No ínterim a bandeira, destaca-se a disputa ideológica entre os positivistas e os liberais. Os primeiros afirmavam ter orientação francesa, enquanto os segundos possuíam aspirações estadunidenses – o que fica evidente com o hasteamento da bandeira do clube Lopes Trovão, notadamente influenciada pela do país do norte, como novo pavilhão nacional. Detalhe de importante destaque é a cor utilizada para o quadrilátero: preto. Supostamente a homenagem era aos negros. As réplicas substituíram o fundo negro por um azul – resta saber se por motivos de descuido, estética ou racismo. Seja como for, o pendão liberal foi substituído por um baseado no imperial, com a retirada da esfera armilar e a subseqüente substituição por uma circunferência azul com a divisa positivista “Ordem e Progresso”.

A frase gerou rejeição e propostas para a alteração. Ao manter o fundo verde e o losango amarelo, o novo símbolo foi bem aceito até por setores monarquistas. Conforme o autor expressa, na página 116, “apesar da resistência a divisa positivista, [...], a bandeira republicana teve maior aceitação do que a mitificação dos heróis do 15 de novembro e certamente despertou maior respeito do que a figuração feminina da República.”

Talvez a única participação popular na fabricação dos símbolos do novo regime tenha sido na oficialização do hino nacional. Observa-se que é o mesmo do período monárquico. Algumas tentativas de substituição foram ensaiadas, porém o velho hino – preferido pela maioria – poderia ser utilizado como arma anti-republicana. Segundo Carvalho, a República ganhou cedendo lugar à tradição. A oficialização destes símbolos – hino, bandeira, herói... – deixa evidente a deficiência da República em criar mecanismos de empolgação popular, tendo que recorrer às raízes mais profundas – muitas vezes alheia a sua imagem – para se popularizar.

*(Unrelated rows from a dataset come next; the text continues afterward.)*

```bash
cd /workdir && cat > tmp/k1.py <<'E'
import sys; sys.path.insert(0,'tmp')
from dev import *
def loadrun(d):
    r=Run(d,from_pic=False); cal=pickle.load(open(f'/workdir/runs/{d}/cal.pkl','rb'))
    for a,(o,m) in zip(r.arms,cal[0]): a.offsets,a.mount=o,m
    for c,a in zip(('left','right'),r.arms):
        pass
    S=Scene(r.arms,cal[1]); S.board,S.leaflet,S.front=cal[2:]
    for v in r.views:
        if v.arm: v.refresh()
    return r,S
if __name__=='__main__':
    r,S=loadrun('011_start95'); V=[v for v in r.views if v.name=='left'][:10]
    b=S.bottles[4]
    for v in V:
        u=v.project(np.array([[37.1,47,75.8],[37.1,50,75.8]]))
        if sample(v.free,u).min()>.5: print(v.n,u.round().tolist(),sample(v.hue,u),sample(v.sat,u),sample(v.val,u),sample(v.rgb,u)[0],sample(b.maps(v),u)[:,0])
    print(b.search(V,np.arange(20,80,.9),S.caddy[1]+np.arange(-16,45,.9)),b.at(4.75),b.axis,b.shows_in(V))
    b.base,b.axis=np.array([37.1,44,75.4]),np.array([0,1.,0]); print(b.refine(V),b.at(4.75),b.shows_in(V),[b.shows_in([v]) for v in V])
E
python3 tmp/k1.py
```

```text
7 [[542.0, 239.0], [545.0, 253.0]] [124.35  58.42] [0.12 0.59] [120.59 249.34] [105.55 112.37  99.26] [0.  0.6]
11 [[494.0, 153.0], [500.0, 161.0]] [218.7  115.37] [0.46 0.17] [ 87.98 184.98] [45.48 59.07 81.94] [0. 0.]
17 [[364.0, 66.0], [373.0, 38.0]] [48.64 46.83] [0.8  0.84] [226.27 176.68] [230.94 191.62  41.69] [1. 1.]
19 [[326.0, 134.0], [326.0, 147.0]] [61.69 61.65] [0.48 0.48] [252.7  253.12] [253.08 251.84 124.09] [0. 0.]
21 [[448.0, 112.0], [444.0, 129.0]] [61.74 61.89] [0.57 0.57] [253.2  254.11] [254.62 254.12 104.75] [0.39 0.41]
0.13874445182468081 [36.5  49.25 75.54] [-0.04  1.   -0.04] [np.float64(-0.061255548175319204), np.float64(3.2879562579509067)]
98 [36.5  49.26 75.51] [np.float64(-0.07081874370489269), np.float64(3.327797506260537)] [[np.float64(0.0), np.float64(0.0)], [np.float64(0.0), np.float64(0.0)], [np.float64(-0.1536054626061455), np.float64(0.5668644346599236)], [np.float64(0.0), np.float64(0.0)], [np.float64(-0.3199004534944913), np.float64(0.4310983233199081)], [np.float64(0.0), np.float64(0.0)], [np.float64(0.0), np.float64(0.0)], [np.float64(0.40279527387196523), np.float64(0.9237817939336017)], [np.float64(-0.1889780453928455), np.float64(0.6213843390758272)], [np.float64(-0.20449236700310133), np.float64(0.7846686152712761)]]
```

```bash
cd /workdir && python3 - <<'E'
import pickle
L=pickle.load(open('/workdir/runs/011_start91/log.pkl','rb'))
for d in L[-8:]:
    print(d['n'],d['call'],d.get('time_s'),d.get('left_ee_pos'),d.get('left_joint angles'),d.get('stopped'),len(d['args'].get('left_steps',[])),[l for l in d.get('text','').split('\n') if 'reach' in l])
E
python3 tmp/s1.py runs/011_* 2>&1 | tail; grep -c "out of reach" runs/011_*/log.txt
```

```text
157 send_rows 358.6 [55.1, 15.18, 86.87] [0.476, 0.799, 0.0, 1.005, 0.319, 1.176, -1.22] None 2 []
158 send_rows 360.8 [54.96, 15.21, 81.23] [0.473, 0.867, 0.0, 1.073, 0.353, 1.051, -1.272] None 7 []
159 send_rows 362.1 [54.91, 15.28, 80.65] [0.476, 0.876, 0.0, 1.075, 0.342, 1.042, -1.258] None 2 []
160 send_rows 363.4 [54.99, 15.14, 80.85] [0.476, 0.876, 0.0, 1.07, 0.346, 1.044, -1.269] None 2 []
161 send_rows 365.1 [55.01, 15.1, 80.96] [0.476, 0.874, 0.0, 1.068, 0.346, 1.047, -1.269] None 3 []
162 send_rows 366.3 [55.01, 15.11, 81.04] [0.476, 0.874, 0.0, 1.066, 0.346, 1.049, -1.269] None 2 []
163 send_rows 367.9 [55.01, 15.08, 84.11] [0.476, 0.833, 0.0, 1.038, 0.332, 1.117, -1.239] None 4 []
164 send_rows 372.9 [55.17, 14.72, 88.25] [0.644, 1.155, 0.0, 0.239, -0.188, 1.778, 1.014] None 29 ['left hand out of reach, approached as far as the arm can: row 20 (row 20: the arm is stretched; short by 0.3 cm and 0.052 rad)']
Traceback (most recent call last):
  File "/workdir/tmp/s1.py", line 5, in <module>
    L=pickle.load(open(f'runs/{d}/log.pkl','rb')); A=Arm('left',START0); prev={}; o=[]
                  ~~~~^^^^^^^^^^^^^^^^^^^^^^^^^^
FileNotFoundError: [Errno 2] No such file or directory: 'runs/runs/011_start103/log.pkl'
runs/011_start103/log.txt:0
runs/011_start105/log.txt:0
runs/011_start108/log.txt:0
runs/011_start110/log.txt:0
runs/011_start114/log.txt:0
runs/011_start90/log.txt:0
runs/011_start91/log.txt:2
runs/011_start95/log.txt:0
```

Os republicanos falharam na construção de uma comunidade de imaginação. Recorreram à cultura católica e imperial para realizar o amálgama social. Murilo de Carvalho chega a afirmar que o maior ícone nacional – a Pietá cívico-religiosa – brasileiro seria o Tiradentes cristificado, esquartejado, nos braços da Aparecida, ou seja, “a nação exibindo, aos pedaços, o corpo de seu povo, que a República ainda não foi capaz de reconstituir.” (p.142).
Referência
CARVALHO, José Murilo de. A Formação das Almas: o imaginário da República no Brasil. São Paulo: Cia. das Letras, 1989. 166p.